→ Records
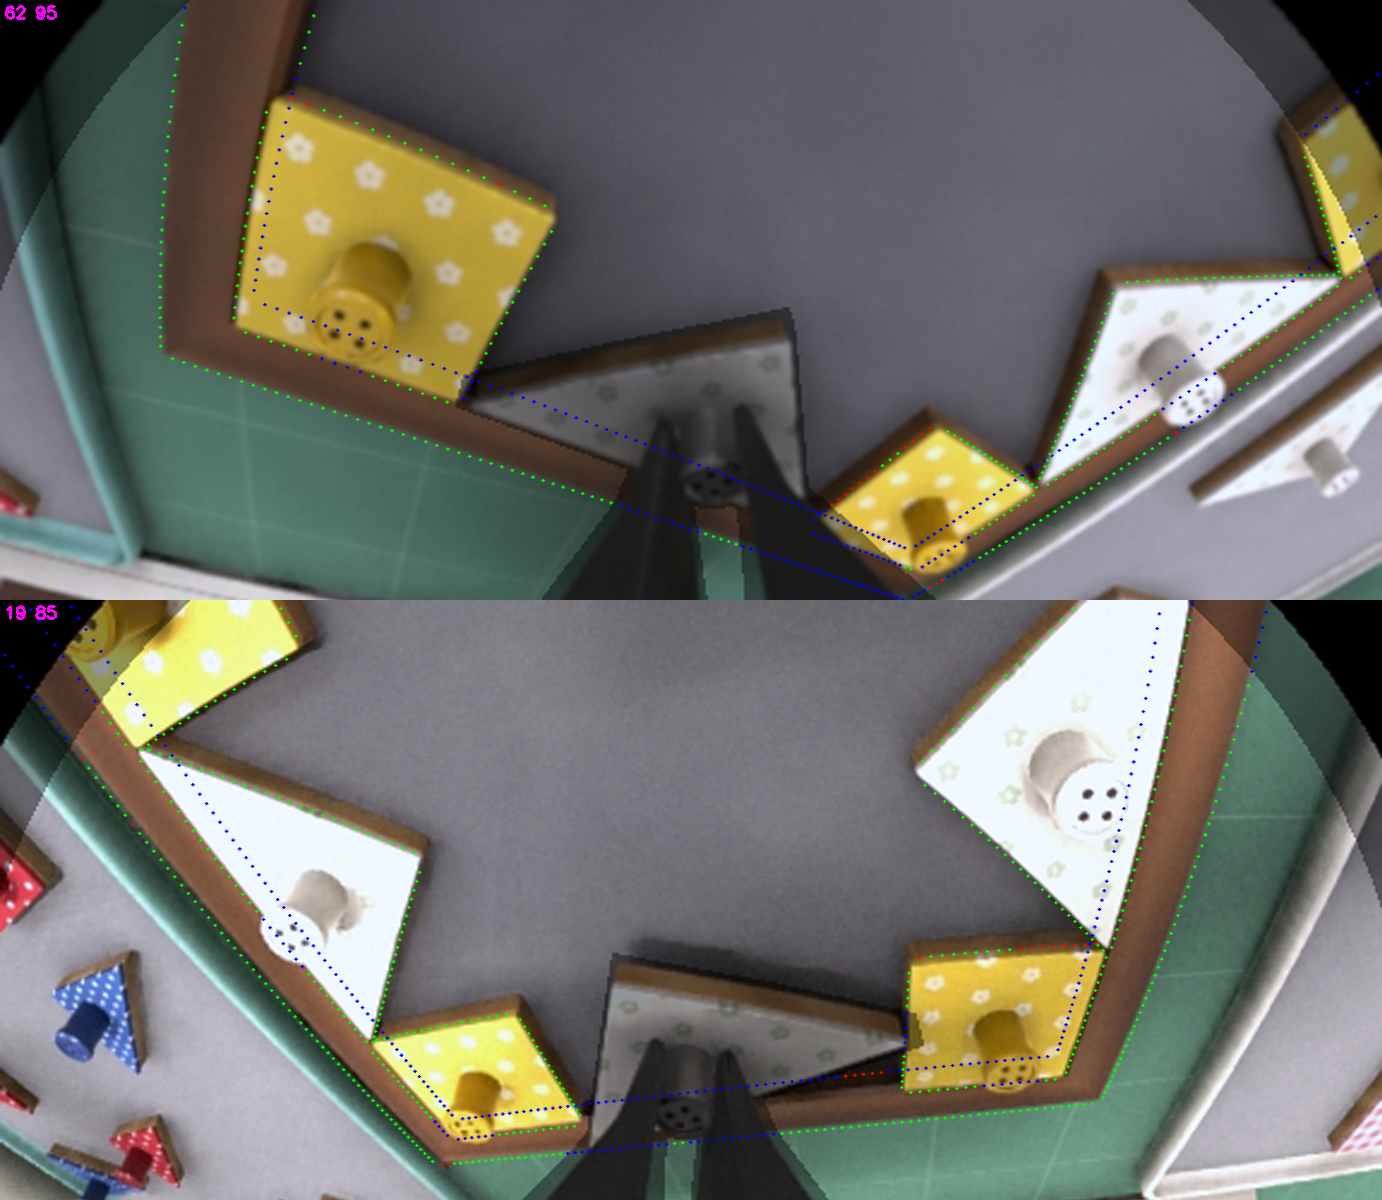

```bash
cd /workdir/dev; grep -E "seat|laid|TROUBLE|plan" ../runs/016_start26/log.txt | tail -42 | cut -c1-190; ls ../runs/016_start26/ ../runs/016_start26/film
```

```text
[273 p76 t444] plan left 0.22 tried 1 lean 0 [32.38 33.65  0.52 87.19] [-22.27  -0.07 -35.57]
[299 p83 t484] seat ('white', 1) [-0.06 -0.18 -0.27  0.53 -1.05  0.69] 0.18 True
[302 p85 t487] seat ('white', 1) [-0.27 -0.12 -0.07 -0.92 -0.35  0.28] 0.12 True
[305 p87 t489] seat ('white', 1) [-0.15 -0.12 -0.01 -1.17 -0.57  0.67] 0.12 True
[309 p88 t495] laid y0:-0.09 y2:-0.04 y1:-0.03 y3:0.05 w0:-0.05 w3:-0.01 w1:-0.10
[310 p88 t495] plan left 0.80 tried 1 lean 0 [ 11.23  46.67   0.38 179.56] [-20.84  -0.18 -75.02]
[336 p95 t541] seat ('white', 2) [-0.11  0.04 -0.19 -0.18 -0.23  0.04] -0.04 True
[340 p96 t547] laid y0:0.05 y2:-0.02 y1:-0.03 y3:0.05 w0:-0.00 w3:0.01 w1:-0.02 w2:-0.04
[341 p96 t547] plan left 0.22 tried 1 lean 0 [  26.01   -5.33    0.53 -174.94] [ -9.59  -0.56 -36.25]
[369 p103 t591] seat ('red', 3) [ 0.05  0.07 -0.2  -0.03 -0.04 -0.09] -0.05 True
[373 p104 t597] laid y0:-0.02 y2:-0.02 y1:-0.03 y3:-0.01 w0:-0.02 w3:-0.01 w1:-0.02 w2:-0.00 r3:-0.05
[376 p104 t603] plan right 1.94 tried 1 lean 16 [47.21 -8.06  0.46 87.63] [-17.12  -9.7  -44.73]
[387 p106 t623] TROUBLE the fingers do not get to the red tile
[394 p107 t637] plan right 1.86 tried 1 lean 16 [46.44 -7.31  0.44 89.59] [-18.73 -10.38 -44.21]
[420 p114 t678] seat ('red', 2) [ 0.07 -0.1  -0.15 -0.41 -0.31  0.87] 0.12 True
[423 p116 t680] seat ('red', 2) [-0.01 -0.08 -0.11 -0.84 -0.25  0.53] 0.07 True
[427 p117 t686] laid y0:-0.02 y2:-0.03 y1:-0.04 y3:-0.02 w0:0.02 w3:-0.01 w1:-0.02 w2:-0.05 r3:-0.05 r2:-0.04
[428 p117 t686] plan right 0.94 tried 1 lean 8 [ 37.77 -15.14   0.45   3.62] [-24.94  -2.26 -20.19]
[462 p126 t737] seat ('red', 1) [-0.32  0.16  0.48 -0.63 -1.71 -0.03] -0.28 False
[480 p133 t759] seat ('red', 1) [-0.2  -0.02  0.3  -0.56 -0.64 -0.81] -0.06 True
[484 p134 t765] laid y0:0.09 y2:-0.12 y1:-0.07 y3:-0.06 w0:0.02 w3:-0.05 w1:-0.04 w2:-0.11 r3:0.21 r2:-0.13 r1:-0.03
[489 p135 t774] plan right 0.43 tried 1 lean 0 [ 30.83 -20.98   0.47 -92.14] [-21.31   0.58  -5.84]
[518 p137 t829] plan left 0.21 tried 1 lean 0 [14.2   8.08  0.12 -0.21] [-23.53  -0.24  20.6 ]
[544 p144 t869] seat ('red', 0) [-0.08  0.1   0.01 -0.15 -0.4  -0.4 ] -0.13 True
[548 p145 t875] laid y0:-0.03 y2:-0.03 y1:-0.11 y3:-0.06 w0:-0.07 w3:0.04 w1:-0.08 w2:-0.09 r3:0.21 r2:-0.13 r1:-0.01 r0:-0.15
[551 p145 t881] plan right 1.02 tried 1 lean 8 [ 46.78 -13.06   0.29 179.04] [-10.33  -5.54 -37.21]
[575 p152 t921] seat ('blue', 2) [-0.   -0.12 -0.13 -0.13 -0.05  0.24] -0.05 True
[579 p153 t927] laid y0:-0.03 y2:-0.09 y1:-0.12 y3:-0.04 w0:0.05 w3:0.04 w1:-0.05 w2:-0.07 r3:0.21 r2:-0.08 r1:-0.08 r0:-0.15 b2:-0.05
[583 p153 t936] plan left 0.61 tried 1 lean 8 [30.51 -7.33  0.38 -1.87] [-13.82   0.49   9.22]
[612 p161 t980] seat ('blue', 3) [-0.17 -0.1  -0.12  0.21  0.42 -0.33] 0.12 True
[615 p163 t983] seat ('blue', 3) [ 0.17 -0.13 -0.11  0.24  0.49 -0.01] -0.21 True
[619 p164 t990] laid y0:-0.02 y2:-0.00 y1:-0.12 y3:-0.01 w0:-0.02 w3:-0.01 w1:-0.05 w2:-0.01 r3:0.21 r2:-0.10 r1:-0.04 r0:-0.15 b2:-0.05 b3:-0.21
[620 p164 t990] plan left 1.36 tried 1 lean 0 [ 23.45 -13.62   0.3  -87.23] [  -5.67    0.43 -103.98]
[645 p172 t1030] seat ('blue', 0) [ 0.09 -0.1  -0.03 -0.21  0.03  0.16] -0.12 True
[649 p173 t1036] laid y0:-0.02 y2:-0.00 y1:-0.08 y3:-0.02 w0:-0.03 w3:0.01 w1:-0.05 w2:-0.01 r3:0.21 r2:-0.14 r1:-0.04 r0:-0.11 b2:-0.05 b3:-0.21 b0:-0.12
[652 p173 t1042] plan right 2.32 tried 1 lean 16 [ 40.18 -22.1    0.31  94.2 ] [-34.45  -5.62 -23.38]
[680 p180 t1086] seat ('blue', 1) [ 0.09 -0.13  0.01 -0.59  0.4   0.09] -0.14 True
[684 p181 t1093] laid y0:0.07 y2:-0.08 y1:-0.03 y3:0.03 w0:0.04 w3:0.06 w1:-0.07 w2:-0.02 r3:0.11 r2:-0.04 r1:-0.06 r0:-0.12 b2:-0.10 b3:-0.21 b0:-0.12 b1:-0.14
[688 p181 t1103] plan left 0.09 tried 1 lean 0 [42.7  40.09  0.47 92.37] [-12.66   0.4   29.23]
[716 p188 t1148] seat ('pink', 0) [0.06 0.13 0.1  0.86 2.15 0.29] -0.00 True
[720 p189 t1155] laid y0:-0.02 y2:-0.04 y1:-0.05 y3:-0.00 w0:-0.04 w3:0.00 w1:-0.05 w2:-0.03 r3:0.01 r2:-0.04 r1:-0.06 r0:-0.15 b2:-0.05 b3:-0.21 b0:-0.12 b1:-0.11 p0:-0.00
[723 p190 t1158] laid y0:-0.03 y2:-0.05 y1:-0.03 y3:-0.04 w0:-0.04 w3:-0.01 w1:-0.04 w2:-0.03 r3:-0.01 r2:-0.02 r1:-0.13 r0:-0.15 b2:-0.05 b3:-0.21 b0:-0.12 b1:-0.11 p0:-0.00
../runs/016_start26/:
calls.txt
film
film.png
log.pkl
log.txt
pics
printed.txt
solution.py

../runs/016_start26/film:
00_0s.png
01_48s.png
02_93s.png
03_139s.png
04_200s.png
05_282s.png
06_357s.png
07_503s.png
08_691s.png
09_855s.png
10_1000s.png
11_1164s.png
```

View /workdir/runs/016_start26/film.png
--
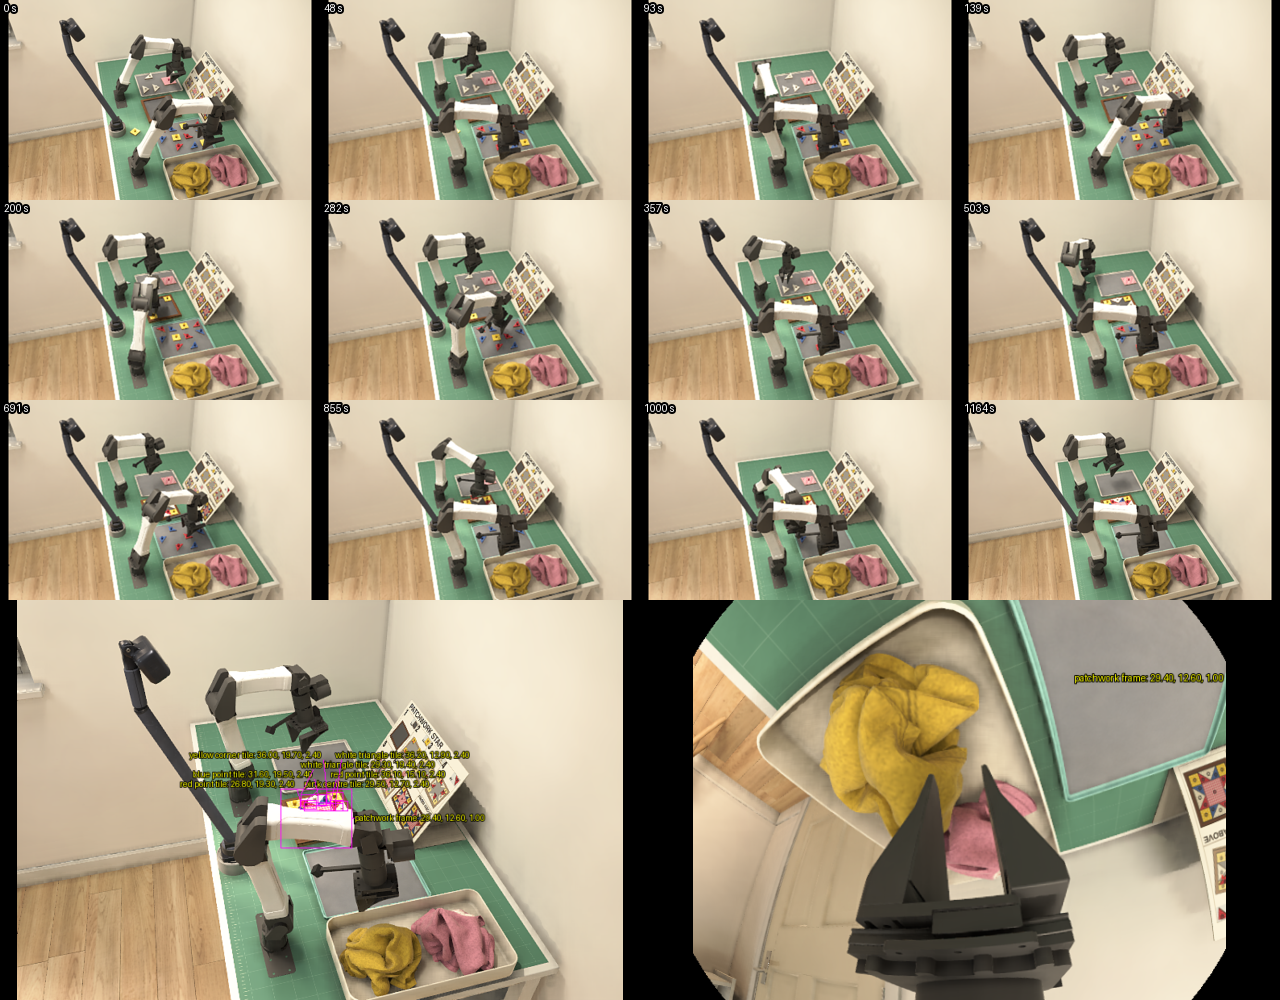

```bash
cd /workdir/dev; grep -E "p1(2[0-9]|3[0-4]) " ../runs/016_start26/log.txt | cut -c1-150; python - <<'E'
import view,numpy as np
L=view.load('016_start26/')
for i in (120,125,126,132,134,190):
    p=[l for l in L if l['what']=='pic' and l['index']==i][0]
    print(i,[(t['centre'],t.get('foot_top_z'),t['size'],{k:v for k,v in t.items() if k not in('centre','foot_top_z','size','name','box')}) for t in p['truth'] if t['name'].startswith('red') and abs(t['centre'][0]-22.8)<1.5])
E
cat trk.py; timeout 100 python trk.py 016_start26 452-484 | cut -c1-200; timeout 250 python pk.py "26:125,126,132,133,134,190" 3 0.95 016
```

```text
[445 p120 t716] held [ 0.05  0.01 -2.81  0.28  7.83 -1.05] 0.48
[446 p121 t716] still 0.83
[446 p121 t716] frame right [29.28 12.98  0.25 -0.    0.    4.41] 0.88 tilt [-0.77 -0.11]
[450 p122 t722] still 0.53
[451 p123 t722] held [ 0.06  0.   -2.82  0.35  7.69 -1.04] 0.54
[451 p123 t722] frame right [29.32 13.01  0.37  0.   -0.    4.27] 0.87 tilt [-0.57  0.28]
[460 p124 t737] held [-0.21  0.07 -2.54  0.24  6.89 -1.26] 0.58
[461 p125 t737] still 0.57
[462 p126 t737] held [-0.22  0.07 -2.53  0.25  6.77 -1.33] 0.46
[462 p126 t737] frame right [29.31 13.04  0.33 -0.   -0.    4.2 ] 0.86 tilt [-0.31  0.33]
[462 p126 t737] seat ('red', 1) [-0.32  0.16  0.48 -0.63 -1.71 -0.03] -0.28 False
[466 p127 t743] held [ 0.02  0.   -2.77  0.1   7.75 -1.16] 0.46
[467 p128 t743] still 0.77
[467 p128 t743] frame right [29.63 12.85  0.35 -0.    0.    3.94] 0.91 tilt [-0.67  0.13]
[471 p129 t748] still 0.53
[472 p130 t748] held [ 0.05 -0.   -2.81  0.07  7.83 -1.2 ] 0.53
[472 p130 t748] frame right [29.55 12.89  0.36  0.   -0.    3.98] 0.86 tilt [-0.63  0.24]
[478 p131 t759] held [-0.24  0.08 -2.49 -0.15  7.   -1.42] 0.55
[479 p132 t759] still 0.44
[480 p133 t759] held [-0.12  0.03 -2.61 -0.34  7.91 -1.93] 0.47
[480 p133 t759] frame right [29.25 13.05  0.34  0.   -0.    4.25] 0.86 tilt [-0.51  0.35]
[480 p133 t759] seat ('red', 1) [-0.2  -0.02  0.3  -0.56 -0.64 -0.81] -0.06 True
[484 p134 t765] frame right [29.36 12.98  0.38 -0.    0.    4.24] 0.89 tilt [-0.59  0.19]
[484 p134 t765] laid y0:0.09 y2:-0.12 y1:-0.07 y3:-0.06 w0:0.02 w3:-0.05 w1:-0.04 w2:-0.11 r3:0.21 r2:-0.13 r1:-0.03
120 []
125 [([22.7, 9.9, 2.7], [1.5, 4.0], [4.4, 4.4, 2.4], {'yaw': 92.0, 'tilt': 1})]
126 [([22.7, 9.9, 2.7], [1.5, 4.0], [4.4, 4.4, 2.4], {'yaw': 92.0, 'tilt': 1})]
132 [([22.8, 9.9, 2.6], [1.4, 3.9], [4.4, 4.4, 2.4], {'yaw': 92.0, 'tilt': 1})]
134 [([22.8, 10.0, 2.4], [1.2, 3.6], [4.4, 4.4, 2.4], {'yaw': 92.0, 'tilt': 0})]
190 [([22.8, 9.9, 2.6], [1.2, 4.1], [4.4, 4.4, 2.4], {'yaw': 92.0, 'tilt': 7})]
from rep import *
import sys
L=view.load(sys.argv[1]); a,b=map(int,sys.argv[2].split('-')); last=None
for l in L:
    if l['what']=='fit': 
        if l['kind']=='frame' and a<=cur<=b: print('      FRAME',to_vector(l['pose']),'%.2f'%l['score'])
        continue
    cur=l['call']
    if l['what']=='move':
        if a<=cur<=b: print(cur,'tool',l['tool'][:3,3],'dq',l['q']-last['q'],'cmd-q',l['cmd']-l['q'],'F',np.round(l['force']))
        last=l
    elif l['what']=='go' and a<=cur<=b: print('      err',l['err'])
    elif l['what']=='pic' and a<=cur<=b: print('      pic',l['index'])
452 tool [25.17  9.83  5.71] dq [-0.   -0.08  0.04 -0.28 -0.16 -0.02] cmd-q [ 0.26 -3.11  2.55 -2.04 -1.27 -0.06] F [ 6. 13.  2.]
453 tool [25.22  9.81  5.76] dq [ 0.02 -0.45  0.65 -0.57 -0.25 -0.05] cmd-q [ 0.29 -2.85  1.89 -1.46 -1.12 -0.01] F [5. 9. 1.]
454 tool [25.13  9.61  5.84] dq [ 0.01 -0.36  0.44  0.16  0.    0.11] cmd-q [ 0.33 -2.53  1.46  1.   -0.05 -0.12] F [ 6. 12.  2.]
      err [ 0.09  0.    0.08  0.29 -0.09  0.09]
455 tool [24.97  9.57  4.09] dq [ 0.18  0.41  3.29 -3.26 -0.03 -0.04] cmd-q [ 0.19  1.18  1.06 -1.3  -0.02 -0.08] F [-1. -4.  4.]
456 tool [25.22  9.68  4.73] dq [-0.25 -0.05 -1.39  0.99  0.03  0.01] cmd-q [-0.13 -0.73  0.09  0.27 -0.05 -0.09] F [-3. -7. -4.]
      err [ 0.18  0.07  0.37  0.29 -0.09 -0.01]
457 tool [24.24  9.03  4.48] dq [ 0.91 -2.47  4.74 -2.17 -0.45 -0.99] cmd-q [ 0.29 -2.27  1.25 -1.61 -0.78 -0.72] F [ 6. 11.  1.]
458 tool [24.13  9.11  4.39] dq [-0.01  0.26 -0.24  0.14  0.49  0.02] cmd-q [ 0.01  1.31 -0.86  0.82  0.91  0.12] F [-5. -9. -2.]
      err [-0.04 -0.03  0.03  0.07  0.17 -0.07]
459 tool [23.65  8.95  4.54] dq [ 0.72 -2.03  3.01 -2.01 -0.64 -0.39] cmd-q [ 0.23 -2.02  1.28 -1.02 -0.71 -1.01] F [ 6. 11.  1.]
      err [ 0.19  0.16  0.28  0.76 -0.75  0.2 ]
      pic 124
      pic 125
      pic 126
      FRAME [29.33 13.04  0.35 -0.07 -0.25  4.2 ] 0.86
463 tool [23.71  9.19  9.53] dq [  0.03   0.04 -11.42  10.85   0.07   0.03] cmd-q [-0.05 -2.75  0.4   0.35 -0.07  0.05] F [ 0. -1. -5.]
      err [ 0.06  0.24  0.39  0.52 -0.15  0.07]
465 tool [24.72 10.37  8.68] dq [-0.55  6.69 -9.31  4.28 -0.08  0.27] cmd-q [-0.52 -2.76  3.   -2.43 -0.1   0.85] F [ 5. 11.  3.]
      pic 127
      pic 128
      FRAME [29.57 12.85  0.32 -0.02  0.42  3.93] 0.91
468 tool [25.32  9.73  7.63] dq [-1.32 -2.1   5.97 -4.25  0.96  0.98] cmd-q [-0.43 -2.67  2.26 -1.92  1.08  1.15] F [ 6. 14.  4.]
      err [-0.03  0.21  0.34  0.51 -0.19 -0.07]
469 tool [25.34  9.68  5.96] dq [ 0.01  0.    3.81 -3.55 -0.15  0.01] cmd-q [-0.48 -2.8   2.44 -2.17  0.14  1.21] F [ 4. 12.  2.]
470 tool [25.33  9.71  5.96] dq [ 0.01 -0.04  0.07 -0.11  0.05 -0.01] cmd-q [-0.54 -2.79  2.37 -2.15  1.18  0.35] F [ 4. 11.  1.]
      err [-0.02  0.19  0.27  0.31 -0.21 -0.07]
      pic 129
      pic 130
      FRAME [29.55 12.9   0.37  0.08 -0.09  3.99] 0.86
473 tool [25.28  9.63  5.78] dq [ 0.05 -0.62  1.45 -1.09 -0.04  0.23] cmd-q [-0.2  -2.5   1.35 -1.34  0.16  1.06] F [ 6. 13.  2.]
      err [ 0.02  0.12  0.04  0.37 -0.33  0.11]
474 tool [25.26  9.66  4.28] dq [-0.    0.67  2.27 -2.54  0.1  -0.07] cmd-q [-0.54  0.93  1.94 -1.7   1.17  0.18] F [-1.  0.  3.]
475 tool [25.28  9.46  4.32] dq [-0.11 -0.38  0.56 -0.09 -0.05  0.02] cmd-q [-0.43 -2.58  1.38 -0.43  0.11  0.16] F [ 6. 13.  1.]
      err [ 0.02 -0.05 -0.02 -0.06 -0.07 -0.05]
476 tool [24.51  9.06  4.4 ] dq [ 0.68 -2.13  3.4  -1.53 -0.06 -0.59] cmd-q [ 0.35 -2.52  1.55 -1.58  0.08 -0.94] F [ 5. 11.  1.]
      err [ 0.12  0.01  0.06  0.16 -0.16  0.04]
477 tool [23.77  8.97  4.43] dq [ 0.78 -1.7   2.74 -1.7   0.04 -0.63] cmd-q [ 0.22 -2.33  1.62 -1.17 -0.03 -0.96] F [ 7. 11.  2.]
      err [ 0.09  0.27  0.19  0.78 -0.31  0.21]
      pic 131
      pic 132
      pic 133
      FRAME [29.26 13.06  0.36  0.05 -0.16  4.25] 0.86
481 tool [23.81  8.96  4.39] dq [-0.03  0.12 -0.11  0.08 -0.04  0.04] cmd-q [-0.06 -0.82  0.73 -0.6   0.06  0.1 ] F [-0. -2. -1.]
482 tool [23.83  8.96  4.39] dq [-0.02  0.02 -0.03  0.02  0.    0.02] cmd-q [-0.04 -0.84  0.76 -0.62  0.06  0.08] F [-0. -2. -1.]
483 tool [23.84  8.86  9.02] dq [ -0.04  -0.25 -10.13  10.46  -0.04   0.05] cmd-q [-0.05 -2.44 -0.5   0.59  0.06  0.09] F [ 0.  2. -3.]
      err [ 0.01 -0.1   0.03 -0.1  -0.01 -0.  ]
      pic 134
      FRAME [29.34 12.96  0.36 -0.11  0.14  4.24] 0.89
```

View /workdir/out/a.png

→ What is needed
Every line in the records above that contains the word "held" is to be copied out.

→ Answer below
[445 p120 t716] held [ 0.05  0.01 -2.81  0.28  7.83 -1.05] 0.48
[451 p123 t722] held [ 0.06  0.   -2.82  0.35  7.69 -1.04] 0.54
[460 p124 t737] held [-0.21  0.07 -2.54  0.24  6.89 -1.26] 0.58
[462 p126 t737] held [-0.22  0.07 -2.53  0.25  6.77 -1.33] 0.46
[466 p127 t743] held [ 0.02  0.   -2.77  0.1   7.75 -1.16] 0.46
[472 p130 t748] held [ 0.05 -0.   -2.81  0.07  7.83 -1.2 ] 0.53
[478 p131 t759] held [-0.24  0.08 -2.49 -0.15  7.   -1.42] 0.55
[480 p133 t759] held [-0.12  0.03 -2.61 -0.34  7.91 -1.93] 0.47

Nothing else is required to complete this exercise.